Pourtant, il reste à la lecture un sentiment d’inachevé. Certes, le rythme est enlevé, le roman trop court pour que l’on s’y ennuie et la lecture est globalement agréable. Mais ce que l’on pourrait reprocher à cet ouvrage, c’est sa banalité. Celle de la construction du récit reposant sur un flash-back qui éclaire peu à peu une première scène choc et captivante. Celle d’une intrigue amoureuse censée être dérangeante mais qui reste assez plate sans même être vraisemblable. Celle de l’écriture où abondent les dialogues mais où le style fait souvent défaut. Celle des références (le lecteur aura certainement compris qu’un adolescent ressemble à un jeune dieu, qu’il est un être surnaturel, quand il l’aura lu à cinq reprises).
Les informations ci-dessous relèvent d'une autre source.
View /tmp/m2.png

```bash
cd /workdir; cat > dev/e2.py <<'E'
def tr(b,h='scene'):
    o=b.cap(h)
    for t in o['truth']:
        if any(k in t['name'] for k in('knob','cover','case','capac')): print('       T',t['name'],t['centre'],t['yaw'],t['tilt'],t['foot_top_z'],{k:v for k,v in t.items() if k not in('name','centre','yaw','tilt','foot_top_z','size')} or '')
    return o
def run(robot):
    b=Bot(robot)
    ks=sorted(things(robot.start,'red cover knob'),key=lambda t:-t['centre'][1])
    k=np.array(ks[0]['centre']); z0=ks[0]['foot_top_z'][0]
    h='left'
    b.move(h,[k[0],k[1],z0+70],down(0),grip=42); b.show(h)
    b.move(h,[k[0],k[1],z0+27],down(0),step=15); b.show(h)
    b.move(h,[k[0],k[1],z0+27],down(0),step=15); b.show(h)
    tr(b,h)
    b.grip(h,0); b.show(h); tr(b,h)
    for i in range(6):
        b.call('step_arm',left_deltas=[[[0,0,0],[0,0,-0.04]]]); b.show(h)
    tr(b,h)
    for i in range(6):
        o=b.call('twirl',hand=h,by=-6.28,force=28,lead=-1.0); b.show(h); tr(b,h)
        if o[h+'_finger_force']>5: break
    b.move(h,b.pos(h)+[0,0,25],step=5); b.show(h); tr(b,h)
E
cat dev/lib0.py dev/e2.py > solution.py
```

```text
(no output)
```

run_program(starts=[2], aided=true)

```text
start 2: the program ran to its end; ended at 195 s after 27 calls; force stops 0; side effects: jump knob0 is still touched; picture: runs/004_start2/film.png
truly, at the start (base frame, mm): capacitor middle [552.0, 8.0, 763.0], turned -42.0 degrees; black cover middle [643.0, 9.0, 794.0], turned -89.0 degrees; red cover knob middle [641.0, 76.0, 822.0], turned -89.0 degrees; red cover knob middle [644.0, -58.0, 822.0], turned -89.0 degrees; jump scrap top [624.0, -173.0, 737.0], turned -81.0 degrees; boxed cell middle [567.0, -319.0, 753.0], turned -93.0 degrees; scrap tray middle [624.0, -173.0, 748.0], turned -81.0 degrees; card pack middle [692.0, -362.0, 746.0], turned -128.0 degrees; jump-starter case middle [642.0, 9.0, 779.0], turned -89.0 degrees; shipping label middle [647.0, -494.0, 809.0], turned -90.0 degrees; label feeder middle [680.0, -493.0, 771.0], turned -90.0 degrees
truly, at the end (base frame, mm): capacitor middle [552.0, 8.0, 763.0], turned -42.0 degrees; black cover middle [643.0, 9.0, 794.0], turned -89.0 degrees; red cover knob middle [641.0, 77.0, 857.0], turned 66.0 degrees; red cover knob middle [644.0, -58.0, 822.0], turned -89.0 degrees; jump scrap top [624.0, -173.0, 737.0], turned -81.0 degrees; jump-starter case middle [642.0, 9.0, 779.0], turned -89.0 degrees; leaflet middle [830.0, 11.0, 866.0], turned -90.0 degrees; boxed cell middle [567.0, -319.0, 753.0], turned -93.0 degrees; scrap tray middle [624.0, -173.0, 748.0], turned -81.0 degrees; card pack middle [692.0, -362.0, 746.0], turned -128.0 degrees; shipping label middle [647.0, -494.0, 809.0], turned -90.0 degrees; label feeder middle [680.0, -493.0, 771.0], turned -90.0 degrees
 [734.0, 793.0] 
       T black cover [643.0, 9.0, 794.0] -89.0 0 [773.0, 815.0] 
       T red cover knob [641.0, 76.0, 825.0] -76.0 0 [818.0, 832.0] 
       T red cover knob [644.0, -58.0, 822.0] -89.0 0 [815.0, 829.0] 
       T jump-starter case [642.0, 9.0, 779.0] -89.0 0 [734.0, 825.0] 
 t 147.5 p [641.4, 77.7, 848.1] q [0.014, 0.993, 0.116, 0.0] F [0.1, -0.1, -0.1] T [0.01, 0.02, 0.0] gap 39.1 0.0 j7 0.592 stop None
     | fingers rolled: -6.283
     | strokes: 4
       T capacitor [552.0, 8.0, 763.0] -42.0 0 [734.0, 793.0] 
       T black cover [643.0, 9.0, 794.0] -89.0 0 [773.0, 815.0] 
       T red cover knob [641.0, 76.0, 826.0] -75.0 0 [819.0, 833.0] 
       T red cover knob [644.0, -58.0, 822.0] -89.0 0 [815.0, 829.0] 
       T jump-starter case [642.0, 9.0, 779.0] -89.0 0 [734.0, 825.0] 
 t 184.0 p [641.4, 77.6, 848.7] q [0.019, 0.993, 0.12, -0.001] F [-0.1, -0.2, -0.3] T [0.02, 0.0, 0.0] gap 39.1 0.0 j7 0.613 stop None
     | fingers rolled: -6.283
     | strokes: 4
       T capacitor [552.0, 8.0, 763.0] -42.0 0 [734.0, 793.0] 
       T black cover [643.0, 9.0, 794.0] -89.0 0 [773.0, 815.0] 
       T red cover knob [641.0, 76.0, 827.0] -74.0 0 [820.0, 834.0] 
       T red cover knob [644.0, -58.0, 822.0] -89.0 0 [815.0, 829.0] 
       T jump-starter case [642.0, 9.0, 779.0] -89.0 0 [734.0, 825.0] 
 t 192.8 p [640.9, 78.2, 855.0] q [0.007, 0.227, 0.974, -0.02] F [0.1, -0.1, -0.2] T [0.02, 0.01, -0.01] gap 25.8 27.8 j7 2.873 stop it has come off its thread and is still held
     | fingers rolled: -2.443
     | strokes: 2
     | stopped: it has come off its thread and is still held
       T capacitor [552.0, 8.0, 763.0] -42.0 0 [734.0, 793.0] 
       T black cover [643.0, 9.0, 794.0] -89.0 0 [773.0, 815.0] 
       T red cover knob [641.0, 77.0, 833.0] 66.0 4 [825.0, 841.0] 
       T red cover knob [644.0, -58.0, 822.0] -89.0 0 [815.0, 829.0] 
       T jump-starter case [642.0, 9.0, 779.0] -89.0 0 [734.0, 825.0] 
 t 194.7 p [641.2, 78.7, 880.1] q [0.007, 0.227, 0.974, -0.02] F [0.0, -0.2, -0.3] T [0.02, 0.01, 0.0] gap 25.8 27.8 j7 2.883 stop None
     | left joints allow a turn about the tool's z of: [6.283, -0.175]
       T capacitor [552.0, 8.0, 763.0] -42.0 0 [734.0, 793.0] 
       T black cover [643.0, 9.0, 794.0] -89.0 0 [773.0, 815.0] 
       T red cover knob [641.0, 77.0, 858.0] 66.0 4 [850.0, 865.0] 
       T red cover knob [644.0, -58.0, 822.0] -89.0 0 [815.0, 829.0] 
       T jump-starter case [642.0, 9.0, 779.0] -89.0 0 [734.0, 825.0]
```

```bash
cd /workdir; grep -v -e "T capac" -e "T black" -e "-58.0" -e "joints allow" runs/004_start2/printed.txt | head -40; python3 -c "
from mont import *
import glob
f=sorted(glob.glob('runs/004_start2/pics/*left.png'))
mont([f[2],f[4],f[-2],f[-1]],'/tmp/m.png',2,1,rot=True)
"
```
Enfin, celle de la pensée, avec des réflexions «pénétrantes» : «Mais peut-être la folie est-elle un des grands rouages invisibles qui font tourner notre monde». Jusqu’à celle – mais là, Doris Lessing n’est pas responsable – de la traduction qui va d’anglicismes («boys will be boys» traduit par «les garçons seront toujours des garçons» au lieu de « il faut bien que jeunesse se passe») en maladresses en passant par des tournures pour le moins étranges («Vraiment, je veux dire, je te pose la question !») ou des calembours involontaires («une mer bon enfant»).

On sort donc un peu déçu de ce livre : Lessing est très loin de ses chefs-d’œuvre qu’ont été le Carnet d’or ou ses évocations de l’Afrique (Les Nouvelles africaines…). On ne retrouve pas ici la force provocante, l’ironie distanciée, la réflexion politique et sociale de ses premiers romans. Cet auteur, qui a pourtant été de tous les grands combats citoyens de ce siècle, semble faire des concessions à l’air du temps à travers une histoire d’amour qui ne parvient pas à être dérangeante ni originale, et que ne peut sauver une écriture parfois relâchée.